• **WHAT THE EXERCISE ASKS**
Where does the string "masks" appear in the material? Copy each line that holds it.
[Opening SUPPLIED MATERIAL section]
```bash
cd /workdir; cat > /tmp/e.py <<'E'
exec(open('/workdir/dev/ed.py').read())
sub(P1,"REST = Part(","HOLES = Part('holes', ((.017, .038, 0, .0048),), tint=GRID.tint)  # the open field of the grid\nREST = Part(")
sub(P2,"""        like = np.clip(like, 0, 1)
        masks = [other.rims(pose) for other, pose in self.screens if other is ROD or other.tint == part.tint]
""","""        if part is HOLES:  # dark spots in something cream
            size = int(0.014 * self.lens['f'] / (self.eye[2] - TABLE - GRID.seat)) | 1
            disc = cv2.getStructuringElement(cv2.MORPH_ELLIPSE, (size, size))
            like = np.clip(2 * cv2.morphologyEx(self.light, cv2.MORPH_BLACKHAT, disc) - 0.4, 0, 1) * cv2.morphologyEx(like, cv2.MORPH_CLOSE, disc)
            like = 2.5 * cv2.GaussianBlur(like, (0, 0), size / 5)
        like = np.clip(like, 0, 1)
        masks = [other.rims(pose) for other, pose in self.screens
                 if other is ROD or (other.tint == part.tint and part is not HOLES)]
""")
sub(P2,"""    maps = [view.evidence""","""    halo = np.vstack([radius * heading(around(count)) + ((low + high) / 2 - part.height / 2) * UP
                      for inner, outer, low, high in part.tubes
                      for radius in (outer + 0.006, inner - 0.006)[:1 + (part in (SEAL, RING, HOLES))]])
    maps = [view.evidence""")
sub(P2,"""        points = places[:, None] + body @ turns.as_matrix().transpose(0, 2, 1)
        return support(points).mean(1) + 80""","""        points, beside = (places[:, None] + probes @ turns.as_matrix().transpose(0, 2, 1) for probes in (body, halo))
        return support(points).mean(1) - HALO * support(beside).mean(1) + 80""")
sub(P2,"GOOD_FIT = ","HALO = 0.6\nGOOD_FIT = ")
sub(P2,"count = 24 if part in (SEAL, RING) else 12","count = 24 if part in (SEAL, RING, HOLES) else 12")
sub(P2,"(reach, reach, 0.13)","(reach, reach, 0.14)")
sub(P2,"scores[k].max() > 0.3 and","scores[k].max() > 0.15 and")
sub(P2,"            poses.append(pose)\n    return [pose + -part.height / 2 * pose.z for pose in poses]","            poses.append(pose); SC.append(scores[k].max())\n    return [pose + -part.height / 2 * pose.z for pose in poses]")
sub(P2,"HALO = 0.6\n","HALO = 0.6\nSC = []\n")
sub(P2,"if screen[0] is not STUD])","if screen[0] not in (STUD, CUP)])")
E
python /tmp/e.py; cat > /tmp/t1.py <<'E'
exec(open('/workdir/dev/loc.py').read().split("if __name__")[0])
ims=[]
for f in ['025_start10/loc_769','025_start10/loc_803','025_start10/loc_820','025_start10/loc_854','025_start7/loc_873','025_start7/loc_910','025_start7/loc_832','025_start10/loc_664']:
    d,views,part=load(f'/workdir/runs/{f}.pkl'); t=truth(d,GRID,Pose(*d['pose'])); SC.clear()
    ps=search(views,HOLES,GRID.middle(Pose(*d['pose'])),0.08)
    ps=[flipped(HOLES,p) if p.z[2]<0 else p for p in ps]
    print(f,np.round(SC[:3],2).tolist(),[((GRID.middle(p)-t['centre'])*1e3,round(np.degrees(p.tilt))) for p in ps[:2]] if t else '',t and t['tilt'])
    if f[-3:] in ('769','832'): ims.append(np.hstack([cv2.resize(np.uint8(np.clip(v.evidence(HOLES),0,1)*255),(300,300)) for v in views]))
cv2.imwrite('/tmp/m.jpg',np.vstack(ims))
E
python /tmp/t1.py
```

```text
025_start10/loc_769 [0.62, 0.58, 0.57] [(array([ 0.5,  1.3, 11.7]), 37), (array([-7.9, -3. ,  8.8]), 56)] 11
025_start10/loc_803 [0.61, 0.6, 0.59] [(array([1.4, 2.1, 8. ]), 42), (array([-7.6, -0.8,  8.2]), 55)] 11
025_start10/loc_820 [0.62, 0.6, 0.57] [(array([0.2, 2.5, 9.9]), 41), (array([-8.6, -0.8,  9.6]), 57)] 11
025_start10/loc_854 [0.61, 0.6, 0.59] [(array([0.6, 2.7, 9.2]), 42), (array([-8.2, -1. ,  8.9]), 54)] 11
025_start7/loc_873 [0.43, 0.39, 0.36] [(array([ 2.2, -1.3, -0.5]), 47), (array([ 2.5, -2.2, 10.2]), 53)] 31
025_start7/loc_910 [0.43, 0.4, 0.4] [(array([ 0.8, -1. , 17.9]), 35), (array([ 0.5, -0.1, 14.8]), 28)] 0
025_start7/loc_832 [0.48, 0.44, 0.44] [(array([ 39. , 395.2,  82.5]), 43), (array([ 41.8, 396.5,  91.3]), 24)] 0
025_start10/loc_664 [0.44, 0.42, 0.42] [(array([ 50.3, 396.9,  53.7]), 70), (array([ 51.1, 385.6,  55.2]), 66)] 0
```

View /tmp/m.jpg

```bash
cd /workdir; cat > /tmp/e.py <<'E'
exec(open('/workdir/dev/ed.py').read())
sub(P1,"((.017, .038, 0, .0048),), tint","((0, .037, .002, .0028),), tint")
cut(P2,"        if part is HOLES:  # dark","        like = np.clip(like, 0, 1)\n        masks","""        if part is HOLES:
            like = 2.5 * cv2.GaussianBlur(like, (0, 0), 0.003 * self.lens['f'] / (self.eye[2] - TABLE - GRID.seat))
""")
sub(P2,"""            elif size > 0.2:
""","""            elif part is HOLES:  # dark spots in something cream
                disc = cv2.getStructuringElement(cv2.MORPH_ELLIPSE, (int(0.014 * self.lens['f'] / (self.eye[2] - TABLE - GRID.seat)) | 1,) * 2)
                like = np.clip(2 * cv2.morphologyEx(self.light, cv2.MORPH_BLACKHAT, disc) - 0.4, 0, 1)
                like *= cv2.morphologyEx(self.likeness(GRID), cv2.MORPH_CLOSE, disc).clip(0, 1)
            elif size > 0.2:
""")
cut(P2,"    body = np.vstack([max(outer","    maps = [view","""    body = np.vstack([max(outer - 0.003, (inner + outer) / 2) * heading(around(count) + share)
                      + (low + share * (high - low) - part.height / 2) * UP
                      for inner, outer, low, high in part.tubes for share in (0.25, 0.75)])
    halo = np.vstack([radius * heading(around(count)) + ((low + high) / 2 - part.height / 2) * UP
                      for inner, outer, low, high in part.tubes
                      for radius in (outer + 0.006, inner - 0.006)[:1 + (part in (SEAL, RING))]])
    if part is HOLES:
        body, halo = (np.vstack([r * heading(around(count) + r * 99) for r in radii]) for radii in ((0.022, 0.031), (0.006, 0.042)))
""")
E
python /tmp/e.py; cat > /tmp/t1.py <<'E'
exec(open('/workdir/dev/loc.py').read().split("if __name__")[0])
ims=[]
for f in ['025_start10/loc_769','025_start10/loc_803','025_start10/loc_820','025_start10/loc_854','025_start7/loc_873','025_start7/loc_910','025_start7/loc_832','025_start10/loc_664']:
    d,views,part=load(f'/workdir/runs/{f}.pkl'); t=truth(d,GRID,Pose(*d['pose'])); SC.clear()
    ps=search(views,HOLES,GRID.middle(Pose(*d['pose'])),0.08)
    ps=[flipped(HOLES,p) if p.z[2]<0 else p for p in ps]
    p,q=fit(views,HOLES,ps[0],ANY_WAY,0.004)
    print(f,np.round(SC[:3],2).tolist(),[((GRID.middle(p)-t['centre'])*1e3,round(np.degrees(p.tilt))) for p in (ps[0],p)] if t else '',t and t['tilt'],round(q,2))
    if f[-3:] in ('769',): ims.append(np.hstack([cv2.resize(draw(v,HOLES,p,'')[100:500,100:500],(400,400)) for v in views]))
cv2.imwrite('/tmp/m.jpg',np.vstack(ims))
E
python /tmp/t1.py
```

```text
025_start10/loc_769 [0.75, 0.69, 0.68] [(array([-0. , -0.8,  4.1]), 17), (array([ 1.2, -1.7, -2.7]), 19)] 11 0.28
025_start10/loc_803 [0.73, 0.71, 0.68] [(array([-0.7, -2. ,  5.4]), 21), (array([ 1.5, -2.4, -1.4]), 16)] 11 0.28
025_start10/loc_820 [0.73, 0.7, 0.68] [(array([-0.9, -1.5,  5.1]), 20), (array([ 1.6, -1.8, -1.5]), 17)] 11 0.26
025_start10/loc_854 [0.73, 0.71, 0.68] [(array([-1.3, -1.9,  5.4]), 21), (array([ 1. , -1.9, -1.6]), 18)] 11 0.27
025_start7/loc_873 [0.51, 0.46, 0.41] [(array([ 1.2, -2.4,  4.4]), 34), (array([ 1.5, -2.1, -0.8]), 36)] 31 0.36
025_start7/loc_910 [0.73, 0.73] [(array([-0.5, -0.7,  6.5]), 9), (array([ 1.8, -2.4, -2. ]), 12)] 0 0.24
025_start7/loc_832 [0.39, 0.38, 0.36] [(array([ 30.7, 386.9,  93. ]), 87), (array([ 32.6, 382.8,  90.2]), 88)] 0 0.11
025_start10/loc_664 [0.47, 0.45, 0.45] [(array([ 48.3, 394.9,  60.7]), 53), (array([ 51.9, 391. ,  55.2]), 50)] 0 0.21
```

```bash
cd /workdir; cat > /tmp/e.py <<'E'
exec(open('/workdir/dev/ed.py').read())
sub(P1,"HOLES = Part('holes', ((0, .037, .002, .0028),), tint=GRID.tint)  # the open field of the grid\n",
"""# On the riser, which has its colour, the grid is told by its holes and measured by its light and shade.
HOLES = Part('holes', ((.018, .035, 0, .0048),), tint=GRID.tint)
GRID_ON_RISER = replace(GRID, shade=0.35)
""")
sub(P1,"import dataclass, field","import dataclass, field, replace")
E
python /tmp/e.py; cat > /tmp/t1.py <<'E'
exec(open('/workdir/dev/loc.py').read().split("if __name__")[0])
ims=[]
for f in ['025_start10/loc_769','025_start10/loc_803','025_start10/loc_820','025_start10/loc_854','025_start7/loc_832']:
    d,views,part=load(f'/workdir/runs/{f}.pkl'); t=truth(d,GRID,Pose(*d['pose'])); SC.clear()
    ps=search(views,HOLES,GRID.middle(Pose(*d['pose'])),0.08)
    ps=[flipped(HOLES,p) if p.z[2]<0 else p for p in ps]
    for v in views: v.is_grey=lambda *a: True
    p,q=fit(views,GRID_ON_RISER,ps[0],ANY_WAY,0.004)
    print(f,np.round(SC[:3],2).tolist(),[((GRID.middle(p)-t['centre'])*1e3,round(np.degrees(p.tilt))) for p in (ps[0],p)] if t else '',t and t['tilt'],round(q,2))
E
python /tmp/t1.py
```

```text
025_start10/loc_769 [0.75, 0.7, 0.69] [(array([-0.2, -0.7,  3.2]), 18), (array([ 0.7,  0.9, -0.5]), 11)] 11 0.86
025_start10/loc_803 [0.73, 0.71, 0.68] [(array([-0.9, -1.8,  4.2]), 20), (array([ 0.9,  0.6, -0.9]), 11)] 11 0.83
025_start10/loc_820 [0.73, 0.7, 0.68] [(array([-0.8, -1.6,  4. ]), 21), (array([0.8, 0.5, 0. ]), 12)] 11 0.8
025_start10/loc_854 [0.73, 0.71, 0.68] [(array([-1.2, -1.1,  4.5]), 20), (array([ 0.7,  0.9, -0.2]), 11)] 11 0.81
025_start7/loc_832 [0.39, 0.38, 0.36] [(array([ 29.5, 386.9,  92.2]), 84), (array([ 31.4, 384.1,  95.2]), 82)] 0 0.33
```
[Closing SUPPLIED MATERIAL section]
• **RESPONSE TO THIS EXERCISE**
        masks = [other.rims(pose) for other, pose in self.screens if other is ROD or other.tint == part.tint]
        masks = [other.rims(pose) for other, pose in self.screens
cut(P2,"        if part is HOLES:  # dark","        like = np.clip(like, 0, 1)\n        masks","""        if part is HOLES:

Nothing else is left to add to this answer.